La formula per il free cash flow from operations (o flusso di cassa operativo)
Il free cash flow from operations, o flusso di cassa libero operativo, abbreviato in FCFO, viene calcolato aggiungendo un altro elemento utile all’analisi finanziaria – specie se proiettata sul lungo periodo. Si tratta degli investimenti in capitale fisso, in altre parole delle immobilizzazioni, indicate di frequente con il termine inglese «capex», acronimo di capital expenditures.
Le immobilizzazioni – siano essere materiali o immateriali – sono investimenti che muovono l’azienda verso la sua espansione o il suo miglioramento. Allo stesso tempo, però, riducono la liquidità disponibile, e quindi il free cash flow come inteso nel paragrafo precedente.
Il flusso di cassa libero operativo, dunque, offre un’immagine ancora più dettagliata della disponibilità liquida di un’azienda – valida anche sul lungo periodo.
La formula per il free cash flow from operations è quindi di facile intuizione:
free cash flow ± capital expenditures = free cash flow from operations
FCFO e free cash flow to firm, la formula cambia?

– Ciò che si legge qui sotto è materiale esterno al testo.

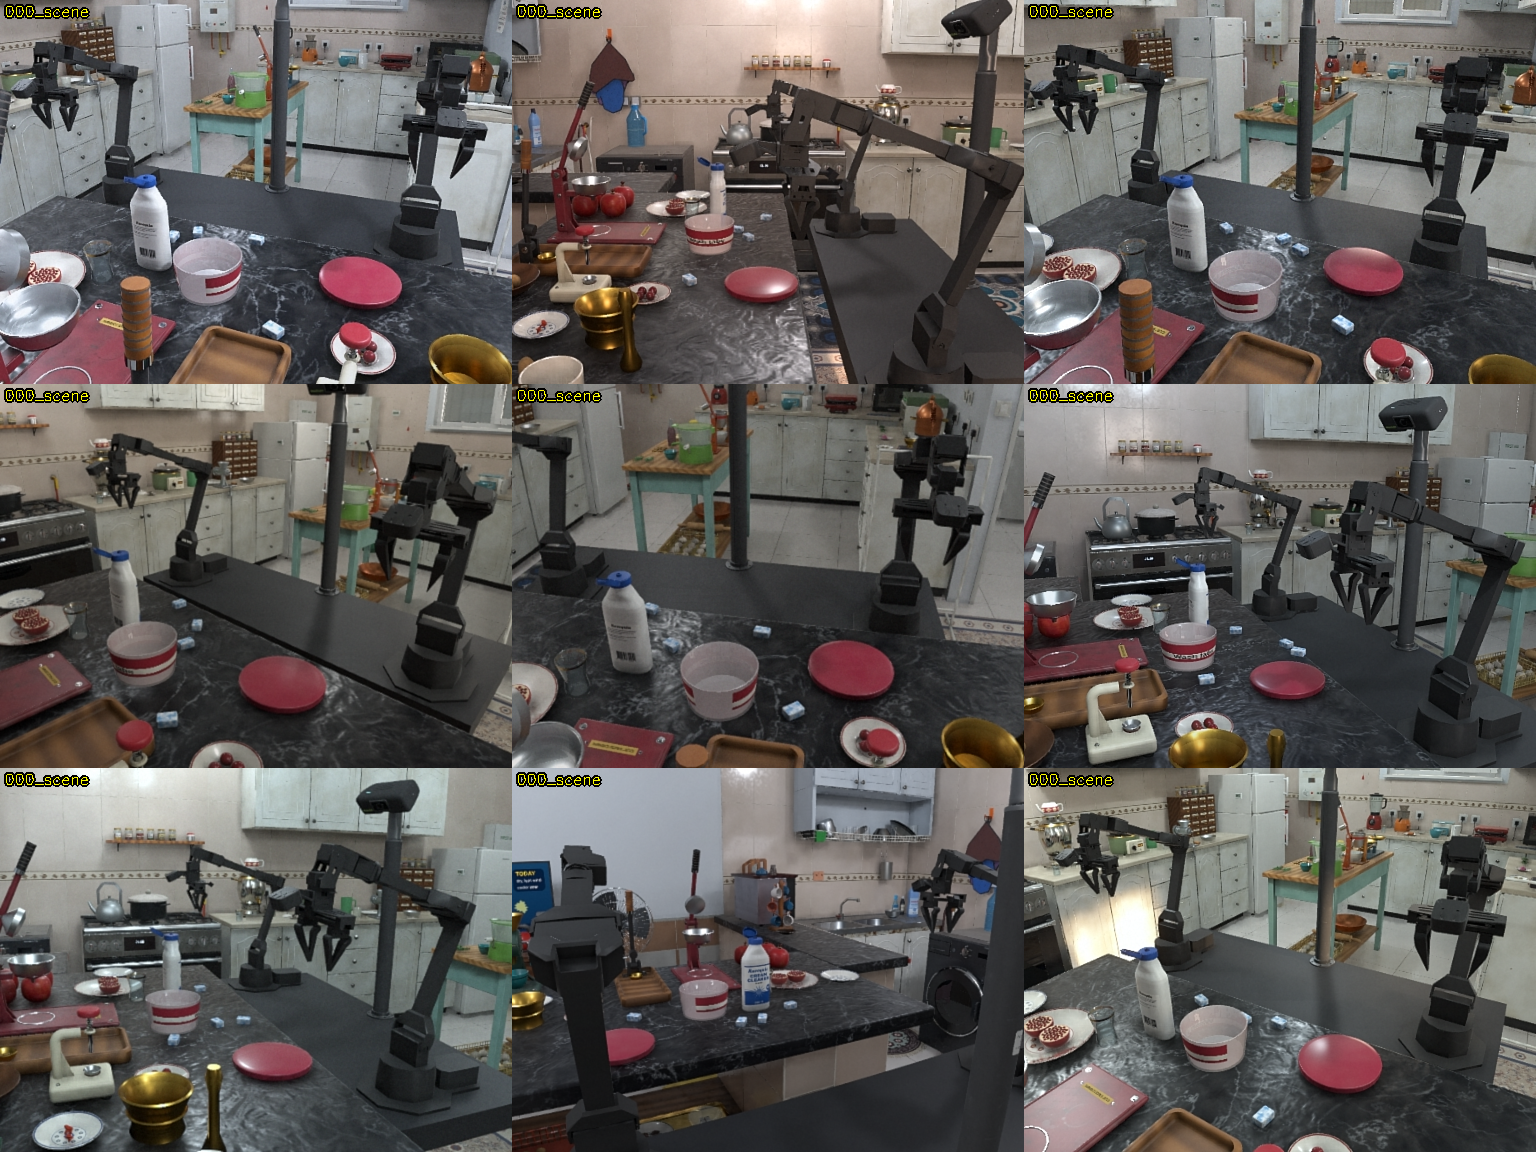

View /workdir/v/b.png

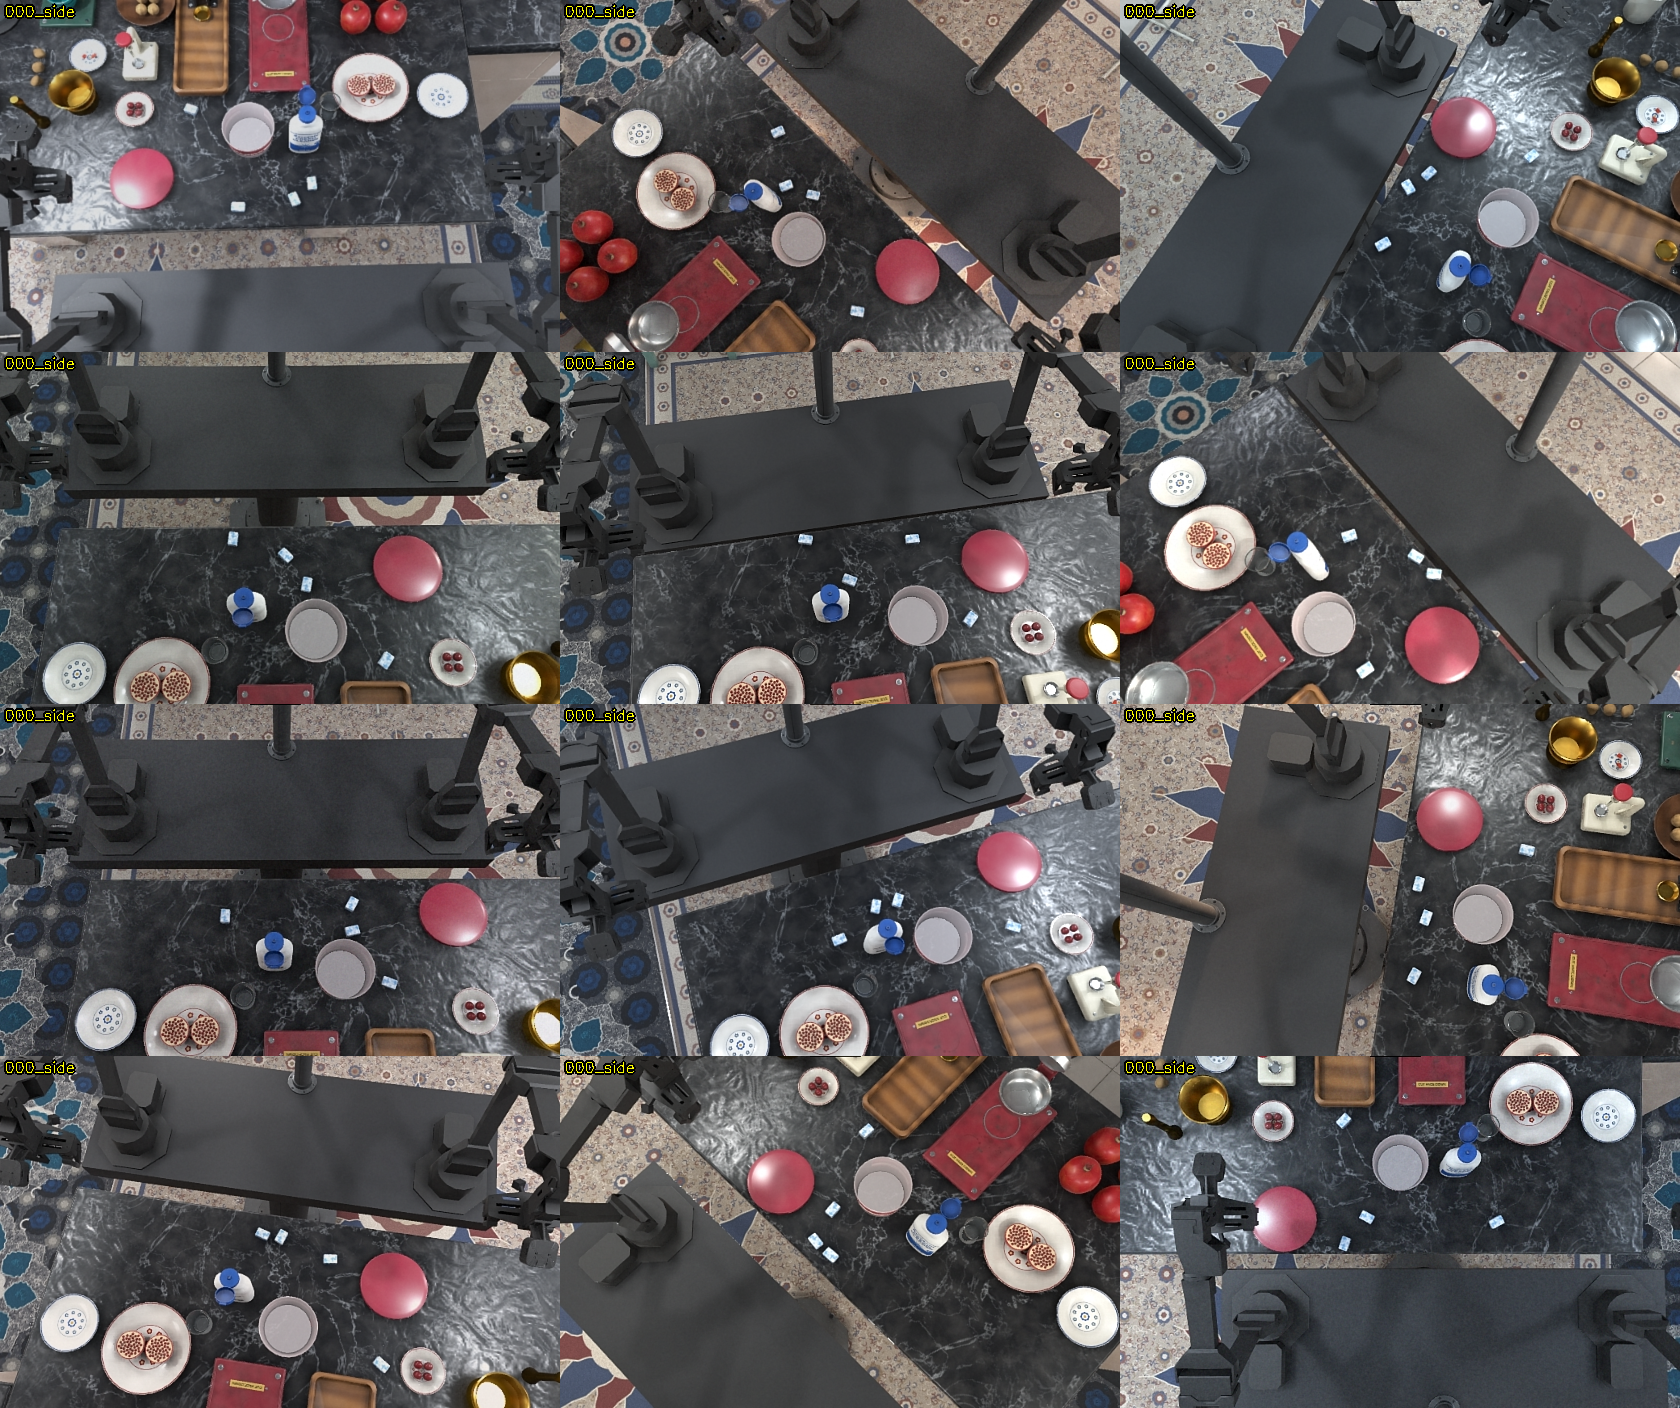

No, anzi: qui bisogna fare attenzione. Il free cash flow from operations – quindi NON il cash flow operativo, ma il cash flow libero operativo – si identifica con il flusso di cassa per l’impresa (free cash flow to the firm o FCFF) che è, letteralmente, la liquidità che rimane all’impresa dopo aver coperto tutte le sue spese operative, sia a breve che a lungo termine.
La formula per il free cash flow to the firm, perciò, rimane la stessa. Il suo valore ci informa sulla liquidità che rimane a disposizione, perché possa essere in seguito distribuita agli investitori.
Per l’unlevered free cash flow, la formula è la stessa
Tale tipologia di free cash flow – ovvero il flusso di cassa per l’impresa – viene anche definita unlevered free cash flow: «unlevered» in quanto calcolata senza tener conto degli oneri (o dei proventi) finanziari né tantomeno delle imposte.
Nei prossimi paragrafi analizzeremo la formula per il levered free cash flow che va ancora più a fondo nell’analisi finanziaria tramite flussi di cassa.
La formula per l’equity free cash flow (o flusso di cassa per gli azionisti)
È chiaro, a questo punto, che l’analisi del cash flow libero può essere ulteriormente approfondita – provando, per esempio, a capire quanta liquidità rimane a disposizione se si tiene conto anche delle immobilizzazioni finanziarie. Si parlerà allora di equity free cash flow(FCFE), o flusso di cassa per gli azionisti.
Il flusso di cassa per gli azionisti corrisponde alla liquidità che rimane disponibile tenendo in considerazione tutte le sue spese – e quindi: gli investimenti in capitale fisso, gli investimenti in forma di titoli e partecipazioni e infine le imposte. Per questo motivo, il flusso di cassa per gli azionisti è definito anche levered free cash flow, ossia il flusso di cassa libero che rimane una volta coperti tutti i debiti.
Com’è ovvio, il nostro punto di partenza sarà l’unlevered free cash flow già menzionato prima, ovvero il free cash flow from operations (FCFO). La formula dell’equity free cash flow è allora la seguente:
FCFO ± investing cash flow ± proventi o oneri finanziari – imposte = equity free cash flow
laddove per «investing cash flow» va intesa la variazione della liquidità frutto di operazioni di cessione o acquisizione di immobilizzazioni finanziarie.
La formula per il FCFE può essere resa anche in un altro modo, e cioè in una forma estesa che tiene conto di tutto quanto abbiamo detto finora. A quel punto avremo:
FCF ± capex ± investing cash flow ± proventi o oneri finanziari – imposte = equity free cash flow
Tramite questo calcolo è possibile conoscere, dunque, la quantità di denaro che può essere distribuito agli azionisti in forma di dividendi. Va sottolineata qui la differenza tra investitori (come indicato nel paragrafo precedente) e azionisti. Nel primo caso vanno inclusi tutti coloro che partecipano direttamente al capitale proprio o capitale sociale dell’azienda; gli azionisti invece partecipano tramite l’acquisizione di titoli, e a loro la liquidità viene distribuita in forma di dividendi.